“Down, down, down!”
Now the air is filled with gunshots. The police have opened fire. One Scavenger has made it halfway down a building toward the ground. A bullet explodes in his back and he jerks once, quickly, and then hangs limp from the end of his rope, swaying lightly in the wind. Somehow one of the DFA banners has become entangled in his equipment; I see the stain of blood spreading slowly across the white fabric.
I am in a nightmare. I am in the past. This isn’t happening.
Someone shoves me from behind and I go sprawling to the pavement. The bite of the concrete snaps me into awareness. People are running, stampeding, and I quickly roll out of the way of a pair of heavy boots.
I have to get back on my feet.
I try to stand and get knocked down again. This time the air goes out of me, and I feel someone’s weight on the middle of my back. And suddenly the fear turns me sharp and focused. I need to get up.
One of the police barricades has already been broken, and a piece of splintered wood is lying in front of me. I grab it and jab behind me, into the crushing weight of people, of panic, and feel the wood connecting with legs, with muscle and skin. For a brief second I feel the weight shift, a slight release. I jump to my feet and sprint toward the dais.
Julian is gone. I’m supposed to be watching Julian. No matter what happens.

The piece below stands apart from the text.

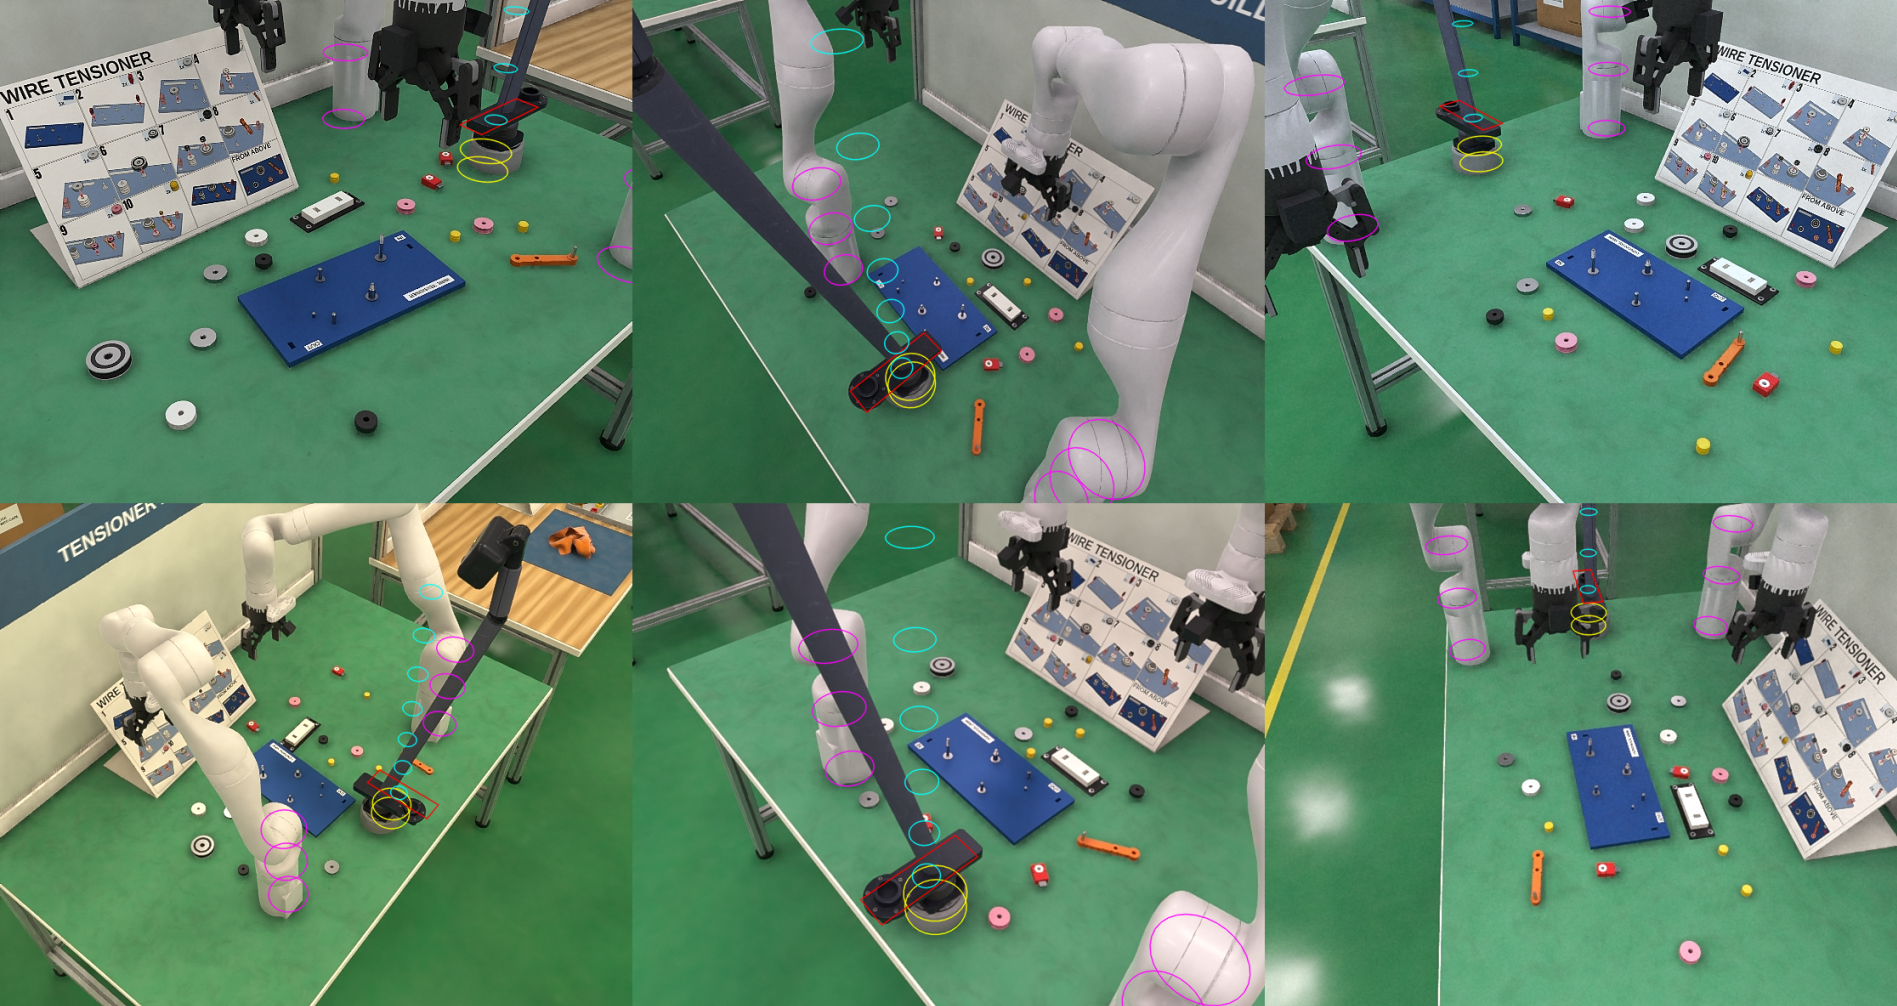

Piercing screams. The smell of fire.
Then I spot him off to my left. He is being hustled toward one of the old subway entrances, which is, like all the other entrances, covered with plywood. But as he approaches, one of the bodyguards steps forward and pushes the plywood inward.
Not a barrier. A door.
Then they are gone, and the sheet of wood swings closed again.
More gunshots. A massive surge in the screaming. A Scavenger has been shot just as he was beginning his descent. He is knocked clear off the balcony and tumbles down into the crowd below. The people are a wave: heads, arms, contorted faces.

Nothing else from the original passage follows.